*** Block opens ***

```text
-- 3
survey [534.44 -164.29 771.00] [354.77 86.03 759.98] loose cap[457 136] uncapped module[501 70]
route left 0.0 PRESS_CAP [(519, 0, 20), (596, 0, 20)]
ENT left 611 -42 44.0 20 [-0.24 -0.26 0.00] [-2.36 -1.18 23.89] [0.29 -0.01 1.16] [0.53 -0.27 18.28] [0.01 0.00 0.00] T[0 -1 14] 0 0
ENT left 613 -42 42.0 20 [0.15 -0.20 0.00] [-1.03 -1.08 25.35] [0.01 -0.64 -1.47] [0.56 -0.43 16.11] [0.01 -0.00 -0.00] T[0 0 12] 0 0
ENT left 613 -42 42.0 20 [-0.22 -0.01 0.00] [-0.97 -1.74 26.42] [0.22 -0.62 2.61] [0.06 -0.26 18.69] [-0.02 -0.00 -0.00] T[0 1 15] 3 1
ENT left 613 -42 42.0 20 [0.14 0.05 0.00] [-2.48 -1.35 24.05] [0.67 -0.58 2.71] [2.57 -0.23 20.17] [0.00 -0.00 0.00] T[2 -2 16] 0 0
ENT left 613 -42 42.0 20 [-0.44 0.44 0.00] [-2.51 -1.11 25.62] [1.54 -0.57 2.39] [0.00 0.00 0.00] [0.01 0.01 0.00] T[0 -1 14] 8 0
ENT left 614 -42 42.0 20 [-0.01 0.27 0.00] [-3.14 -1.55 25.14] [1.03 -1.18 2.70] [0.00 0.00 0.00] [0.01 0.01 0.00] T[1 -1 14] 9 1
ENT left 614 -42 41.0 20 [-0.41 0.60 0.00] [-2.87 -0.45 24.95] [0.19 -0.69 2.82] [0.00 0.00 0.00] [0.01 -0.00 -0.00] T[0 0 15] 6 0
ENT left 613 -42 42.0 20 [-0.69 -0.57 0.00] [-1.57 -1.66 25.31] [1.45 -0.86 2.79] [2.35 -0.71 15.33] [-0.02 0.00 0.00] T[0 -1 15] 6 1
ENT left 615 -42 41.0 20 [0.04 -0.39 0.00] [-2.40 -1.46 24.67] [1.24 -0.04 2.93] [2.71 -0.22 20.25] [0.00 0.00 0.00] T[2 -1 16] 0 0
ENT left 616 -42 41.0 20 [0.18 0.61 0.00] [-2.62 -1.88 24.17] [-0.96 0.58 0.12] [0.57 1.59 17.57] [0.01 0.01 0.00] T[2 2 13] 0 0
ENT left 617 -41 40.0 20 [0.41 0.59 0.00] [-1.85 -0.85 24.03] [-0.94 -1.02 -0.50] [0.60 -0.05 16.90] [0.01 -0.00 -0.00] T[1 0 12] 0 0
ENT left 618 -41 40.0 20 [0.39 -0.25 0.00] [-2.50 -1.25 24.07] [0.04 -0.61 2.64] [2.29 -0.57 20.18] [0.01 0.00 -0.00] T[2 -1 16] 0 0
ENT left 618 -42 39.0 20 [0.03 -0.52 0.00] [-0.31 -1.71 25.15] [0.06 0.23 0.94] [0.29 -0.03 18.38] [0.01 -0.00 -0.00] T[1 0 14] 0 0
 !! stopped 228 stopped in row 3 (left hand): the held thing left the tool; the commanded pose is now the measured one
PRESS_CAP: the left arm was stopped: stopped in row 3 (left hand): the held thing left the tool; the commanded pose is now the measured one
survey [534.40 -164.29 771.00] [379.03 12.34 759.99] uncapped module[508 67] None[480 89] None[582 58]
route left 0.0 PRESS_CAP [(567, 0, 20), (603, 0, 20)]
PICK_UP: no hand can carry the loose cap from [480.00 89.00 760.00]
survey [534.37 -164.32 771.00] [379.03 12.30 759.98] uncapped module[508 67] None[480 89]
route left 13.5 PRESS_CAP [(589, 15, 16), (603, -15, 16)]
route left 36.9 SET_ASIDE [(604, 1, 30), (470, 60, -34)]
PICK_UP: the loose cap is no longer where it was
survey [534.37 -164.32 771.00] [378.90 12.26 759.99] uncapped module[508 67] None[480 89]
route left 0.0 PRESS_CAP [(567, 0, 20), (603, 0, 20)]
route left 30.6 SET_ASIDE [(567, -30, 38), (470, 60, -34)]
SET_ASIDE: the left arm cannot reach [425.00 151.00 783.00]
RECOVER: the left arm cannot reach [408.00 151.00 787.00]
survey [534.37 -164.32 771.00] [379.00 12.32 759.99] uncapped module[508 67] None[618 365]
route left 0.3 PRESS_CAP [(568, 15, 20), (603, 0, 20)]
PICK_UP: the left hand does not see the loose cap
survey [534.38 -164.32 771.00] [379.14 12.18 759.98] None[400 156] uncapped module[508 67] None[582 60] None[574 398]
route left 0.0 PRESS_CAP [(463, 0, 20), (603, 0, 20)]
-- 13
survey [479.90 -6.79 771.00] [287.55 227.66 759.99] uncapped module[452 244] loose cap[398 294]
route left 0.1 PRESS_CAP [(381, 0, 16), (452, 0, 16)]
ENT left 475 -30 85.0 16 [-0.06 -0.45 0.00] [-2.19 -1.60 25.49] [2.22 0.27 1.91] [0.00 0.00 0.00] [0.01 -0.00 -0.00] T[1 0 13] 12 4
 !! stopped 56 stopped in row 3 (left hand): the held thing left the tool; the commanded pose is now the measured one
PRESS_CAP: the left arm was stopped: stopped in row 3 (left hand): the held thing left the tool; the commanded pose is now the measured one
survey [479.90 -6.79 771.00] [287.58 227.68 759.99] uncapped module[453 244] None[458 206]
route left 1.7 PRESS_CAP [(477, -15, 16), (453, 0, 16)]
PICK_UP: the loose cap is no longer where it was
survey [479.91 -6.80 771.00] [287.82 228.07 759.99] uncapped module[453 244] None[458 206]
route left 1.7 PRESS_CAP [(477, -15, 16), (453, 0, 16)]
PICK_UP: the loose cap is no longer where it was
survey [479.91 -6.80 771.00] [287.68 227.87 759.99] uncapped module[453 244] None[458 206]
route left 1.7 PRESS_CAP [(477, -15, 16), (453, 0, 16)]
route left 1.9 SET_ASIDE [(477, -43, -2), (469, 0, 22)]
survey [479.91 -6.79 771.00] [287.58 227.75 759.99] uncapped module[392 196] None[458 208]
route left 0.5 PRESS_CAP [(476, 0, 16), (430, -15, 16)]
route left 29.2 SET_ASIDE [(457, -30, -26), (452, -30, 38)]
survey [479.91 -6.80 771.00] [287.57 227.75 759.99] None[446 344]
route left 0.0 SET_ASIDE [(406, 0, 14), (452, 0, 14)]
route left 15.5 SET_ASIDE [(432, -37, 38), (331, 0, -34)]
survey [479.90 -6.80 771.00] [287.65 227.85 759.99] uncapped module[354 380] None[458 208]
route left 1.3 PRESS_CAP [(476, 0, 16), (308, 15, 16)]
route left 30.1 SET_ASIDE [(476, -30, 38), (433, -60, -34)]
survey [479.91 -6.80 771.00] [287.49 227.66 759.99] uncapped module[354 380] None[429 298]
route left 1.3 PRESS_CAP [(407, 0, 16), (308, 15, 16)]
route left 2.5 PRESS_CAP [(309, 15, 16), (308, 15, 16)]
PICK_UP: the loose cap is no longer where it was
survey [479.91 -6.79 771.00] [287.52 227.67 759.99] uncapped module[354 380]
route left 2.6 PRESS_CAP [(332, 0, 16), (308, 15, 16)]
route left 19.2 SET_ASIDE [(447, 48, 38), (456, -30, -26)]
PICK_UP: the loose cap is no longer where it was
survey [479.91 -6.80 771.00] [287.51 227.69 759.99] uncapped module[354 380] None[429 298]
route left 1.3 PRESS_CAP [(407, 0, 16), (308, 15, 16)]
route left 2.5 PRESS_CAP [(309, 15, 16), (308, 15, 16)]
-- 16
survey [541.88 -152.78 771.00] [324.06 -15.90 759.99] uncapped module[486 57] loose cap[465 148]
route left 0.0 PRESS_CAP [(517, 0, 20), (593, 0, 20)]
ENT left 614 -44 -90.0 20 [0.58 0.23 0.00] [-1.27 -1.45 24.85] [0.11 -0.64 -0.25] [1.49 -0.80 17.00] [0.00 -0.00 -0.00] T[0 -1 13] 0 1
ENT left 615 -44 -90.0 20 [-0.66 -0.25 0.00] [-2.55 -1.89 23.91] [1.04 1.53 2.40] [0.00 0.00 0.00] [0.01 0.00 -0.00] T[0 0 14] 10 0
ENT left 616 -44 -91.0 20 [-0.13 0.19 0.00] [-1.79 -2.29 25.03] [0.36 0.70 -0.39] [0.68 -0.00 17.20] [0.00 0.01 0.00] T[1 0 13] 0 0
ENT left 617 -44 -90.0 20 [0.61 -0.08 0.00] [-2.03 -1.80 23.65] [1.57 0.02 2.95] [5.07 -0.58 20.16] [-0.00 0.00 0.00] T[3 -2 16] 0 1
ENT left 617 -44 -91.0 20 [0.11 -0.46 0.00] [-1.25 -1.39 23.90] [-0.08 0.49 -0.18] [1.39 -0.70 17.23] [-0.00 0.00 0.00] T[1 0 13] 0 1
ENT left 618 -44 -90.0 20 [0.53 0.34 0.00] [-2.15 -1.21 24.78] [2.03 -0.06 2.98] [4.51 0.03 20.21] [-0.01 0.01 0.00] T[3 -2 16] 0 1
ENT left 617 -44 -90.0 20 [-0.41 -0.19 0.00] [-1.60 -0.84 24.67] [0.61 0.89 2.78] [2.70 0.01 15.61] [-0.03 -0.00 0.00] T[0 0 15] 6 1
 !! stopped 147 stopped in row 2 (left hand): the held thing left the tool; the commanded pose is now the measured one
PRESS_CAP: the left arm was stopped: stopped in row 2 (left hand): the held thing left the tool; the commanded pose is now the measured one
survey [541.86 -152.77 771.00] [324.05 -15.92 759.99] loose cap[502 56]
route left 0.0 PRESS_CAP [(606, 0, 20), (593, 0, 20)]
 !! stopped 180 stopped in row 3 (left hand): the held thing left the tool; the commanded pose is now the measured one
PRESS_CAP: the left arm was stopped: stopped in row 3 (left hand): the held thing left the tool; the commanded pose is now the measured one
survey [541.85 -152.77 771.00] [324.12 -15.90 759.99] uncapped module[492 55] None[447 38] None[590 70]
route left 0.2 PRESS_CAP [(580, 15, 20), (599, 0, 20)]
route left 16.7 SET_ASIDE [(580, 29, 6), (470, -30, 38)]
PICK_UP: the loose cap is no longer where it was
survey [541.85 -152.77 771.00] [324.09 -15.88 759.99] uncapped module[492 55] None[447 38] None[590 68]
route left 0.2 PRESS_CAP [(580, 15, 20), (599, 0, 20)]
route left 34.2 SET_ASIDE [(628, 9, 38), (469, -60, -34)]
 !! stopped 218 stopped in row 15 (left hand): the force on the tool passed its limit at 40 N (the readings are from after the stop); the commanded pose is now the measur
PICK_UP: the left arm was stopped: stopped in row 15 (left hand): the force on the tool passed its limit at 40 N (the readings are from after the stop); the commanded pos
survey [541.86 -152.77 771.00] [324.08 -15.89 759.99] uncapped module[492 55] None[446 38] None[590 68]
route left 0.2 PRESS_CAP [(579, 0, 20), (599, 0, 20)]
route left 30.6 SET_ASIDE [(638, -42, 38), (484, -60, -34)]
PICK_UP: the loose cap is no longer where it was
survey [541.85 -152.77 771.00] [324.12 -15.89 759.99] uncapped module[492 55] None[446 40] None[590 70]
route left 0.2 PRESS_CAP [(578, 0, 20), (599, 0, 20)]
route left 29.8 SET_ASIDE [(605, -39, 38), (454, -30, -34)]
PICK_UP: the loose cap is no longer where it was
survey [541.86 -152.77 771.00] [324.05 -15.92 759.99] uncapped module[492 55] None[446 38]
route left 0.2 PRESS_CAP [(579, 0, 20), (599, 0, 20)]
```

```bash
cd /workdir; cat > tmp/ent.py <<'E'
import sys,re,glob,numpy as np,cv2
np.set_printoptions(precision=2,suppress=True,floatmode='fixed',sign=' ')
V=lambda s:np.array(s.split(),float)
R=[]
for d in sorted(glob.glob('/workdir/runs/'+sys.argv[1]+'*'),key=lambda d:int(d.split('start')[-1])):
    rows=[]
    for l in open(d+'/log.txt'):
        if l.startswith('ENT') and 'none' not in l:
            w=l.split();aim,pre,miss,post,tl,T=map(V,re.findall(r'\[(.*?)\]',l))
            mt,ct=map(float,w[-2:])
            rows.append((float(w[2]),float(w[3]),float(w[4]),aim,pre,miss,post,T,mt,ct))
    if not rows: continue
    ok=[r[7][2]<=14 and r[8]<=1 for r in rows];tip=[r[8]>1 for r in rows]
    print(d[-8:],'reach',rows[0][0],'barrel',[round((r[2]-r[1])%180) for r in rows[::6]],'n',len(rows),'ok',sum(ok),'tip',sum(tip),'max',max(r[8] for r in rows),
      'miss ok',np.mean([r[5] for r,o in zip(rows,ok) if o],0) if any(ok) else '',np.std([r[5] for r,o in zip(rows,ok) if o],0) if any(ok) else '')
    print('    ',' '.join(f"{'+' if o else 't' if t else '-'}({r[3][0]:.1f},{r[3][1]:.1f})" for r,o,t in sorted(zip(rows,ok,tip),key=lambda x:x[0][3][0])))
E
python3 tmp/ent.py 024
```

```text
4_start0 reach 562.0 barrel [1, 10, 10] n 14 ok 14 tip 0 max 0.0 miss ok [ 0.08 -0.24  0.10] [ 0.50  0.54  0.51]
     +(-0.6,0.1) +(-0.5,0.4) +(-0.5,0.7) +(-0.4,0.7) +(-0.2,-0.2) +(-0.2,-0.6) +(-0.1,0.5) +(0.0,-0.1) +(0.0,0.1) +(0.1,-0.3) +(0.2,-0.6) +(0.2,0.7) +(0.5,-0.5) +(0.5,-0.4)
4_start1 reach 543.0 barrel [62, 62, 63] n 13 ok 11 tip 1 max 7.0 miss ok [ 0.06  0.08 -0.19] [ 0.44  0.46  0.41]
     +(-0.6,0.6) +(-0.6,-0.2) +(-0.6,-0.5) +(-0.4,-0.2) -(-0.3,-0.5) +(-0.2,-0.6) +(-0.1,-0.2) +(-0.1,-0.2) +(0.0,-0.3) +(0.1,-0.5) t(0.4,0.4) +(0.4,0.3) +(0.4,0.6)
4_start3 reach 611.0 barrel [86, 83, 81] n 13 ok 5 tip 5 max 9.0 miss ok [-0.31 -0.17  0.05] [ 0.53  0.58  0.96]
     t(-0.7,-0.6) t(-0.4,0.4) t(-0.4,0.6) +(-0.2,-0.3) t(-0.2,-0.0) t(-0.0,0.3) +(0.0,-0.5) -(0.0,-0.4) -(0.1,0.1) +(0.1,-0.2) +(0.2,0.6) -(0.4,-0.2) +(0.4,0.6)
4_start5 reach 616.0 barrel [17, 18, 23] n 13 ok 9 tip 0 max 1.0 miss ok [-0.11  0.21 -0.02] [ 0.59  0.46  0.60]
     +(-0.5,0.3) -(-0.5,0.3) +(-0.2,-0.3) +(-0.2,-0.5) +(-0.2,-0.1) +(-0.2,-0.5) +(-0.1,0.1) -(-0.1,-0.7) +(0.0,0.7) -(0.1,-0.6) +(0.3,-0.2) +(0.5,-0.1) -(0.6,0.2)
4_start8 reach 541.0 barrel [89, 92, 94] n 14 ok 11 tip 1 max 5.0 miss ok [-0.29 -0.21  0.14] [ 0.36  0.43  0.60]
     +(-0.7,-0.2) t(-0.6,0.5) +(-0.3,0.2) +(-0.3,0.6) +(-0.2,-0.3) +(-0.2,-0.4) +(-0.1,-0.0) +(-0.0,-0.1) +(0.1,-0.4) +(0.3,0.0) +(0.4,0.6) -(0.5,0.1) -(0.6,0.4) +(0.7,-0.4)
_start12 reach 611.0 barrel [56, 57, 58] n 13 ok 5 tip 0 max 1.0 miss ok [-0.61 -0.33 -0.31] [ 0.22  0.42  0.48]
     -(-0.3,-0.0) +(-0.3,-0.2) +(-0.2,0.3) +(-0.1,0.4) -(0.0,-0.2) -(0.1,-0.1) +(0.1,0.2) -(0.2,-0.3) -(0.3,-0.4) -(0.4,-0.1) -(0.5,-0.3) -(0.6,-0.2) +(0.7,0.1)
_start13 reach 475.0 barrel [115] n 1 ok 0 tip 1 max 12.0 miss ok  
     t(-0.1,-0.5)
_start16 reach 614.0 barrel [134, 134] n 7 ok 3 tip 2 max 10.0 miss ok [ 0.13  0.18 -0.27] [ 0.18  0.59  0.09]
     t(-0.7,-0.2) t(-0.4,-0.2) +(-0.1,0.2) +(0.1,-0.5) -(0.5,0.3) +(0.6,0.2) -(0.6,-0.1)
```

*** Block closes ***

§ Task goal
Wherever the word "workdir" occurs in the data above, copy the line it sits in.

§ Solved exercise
cd /workdir; cat > tmp/ent.py <<'E'
for d in sorted(glob.glob('/workdir/runs/'+sys.argv[1]+'*'),key=lambda d:int(d.split('start')[-1])):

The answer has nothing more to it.